The current Big Data revolution has a potential to enhance virtually any materials modelling activity. A main expectation is that it will boost our ability to identify new key microscopic mechanisms and processes at the core of materials behaviour by enabling higher information efficiency through massive computational savings. Namely, modellers might eventually be able to compute just information on their target physical systems which is still genuinely missing, and infer all the rest from established or rapidly growing open-access “big” databases using appropriate mathematical tools such as neural networks or kernel-based regression techniques.
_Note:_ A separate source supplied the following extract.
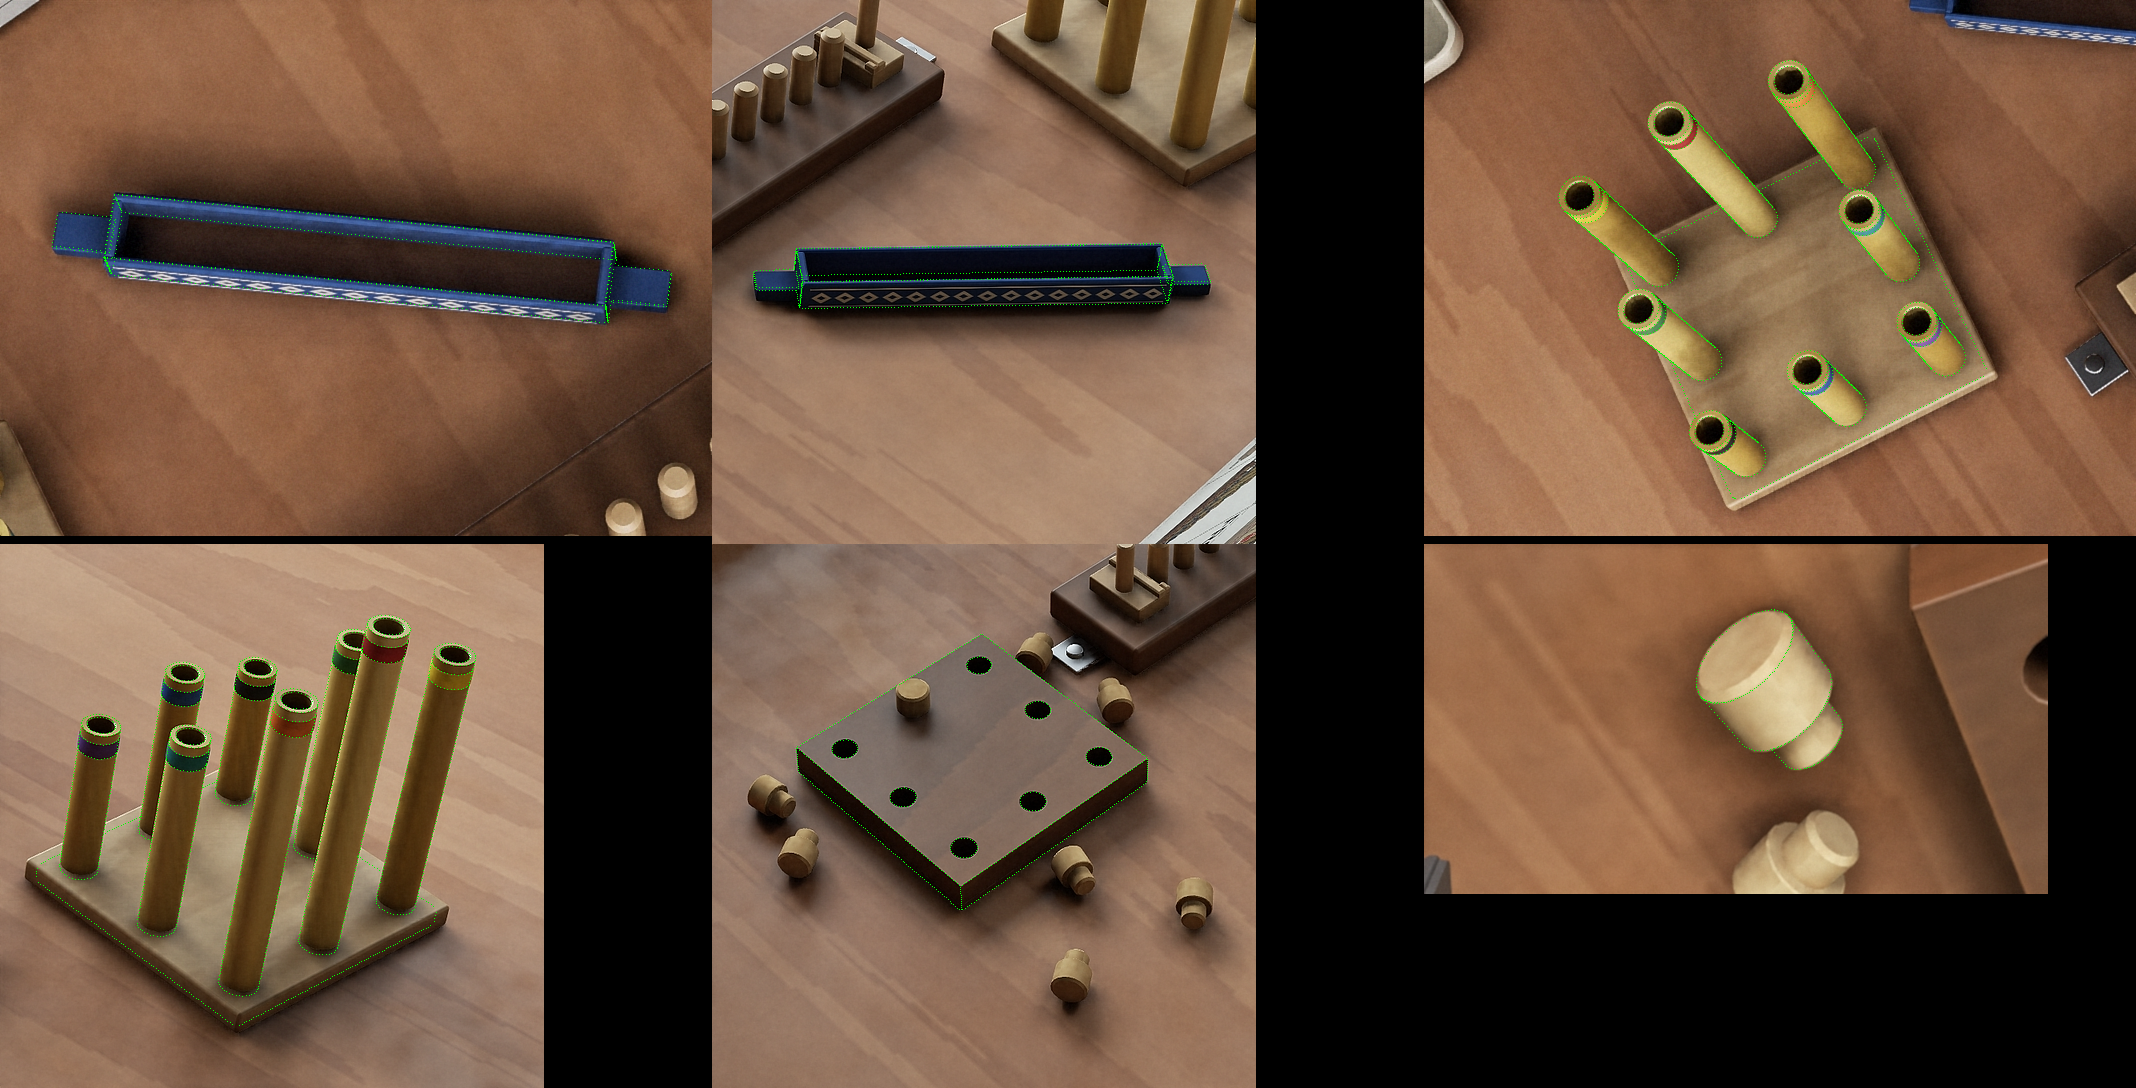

This talk will focus on how using extended databases and advanced inference techniques can enable quantum mechanical(QM)-accurate molecular dynamics simulation in problems requiring model system sizes and simulation times well beyond the reach of standard QM techniques. The target processes may e.g., include the thermally activated fracture of brittle material samples[1], or their stress corrosion when exposed to environmental chemistry[2]. In particular, I will present a data-boosted molecular dynamics technique where QM-accurate information is either located in (potentially massive) databases, or generated on the fly if unavailable, and used to predict atomic forces via Bayesian inference [3]. The approach is accurate and efficient as force validation can be accurately monitored, while new QM calculations are carried out only where/when “chemically novel” configurations are encountered along the simulated system’s trajectory.
[1] J.R.Kermode, et al., PRL 115, 135501 (2015).
[2] A. Gleizer et al., PRL 112, 115501 (2014).
[3] Z. Li et al., PRL 114, 096405 (2015).